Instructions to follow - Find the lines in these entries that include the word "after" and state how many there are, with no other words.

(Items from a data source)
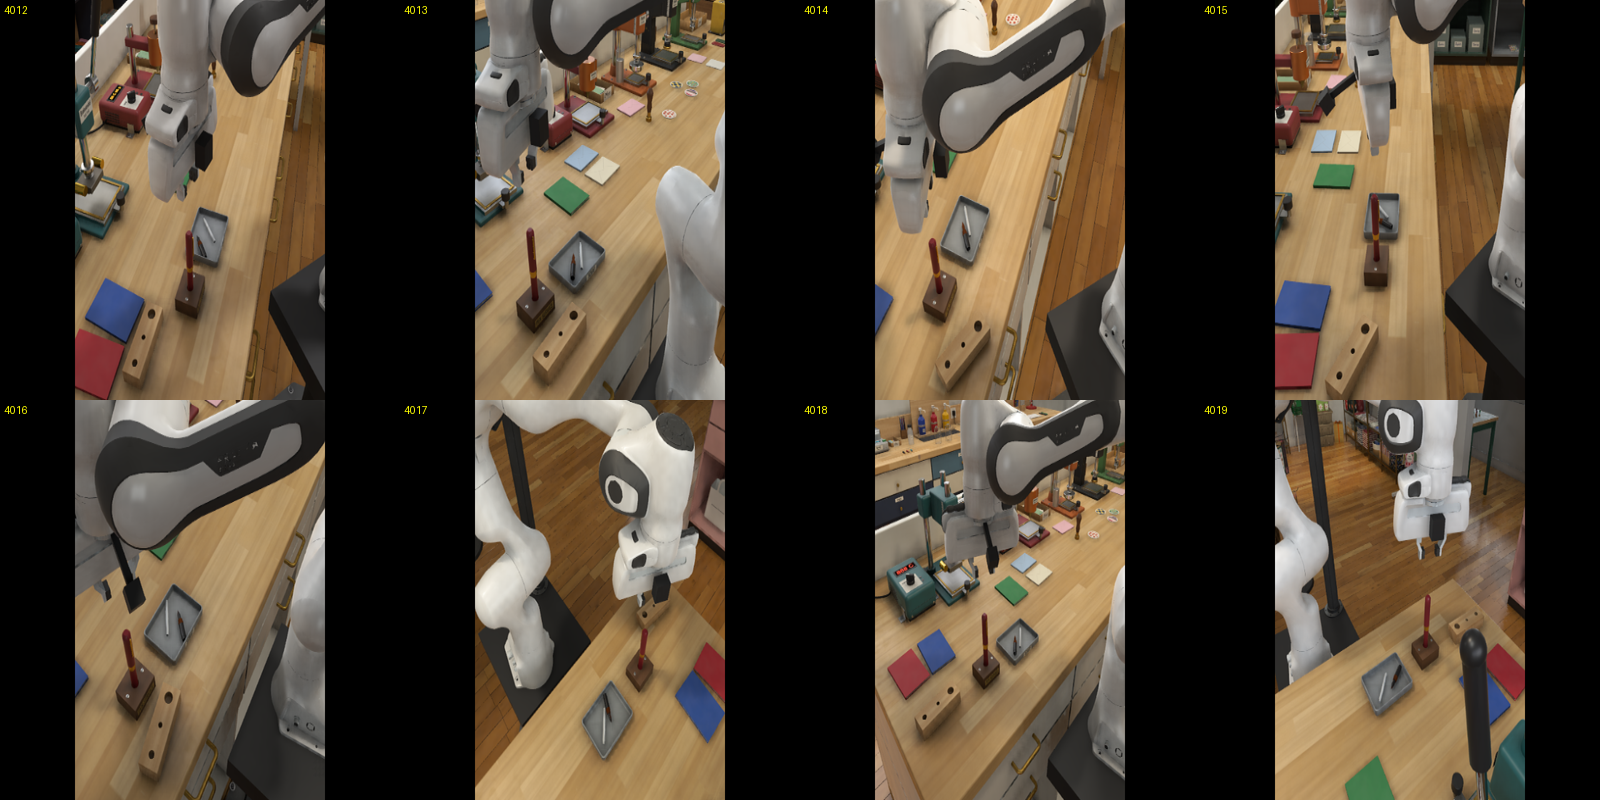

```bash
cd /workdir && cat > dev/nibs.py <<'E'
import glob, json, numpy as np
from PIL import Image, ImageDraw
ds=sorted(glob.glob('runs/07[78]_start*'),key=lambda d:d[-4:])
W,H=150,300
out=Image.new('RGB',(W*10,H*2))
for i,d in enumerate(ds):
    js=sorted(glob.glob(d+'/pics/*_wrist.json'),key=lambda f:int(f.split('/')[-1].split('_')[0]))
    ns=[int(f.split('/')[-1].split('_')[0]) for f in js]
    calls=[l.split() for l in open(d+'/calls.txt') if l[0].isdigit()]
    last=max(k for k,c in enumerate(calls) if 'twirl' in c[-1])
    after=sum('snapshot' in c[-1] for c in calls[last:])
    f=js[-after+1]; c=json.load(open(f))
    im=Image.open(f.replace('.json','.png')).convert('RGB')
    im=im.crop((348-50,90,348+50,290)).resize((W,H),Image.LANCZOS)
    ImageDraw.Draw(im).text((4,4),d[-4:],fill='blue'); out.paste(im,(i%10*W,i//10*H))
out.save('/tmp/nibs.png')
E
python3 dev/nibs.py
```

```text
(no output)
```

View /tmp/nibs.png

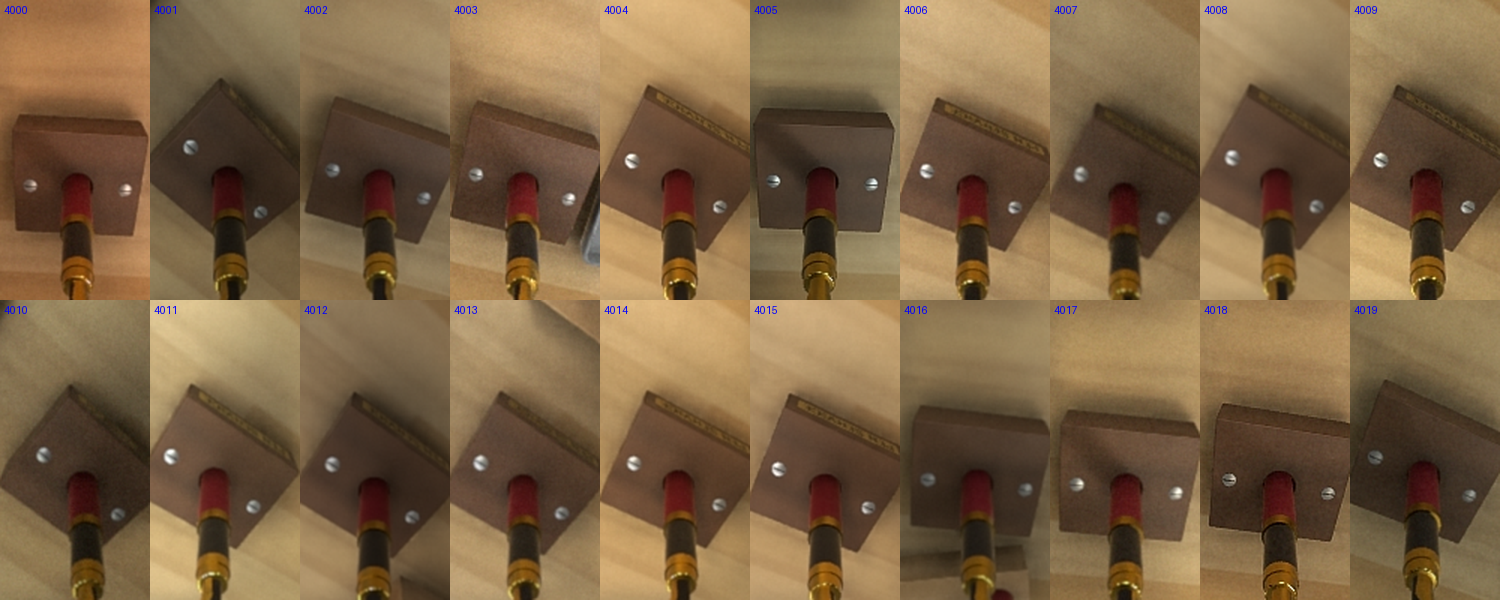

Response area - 2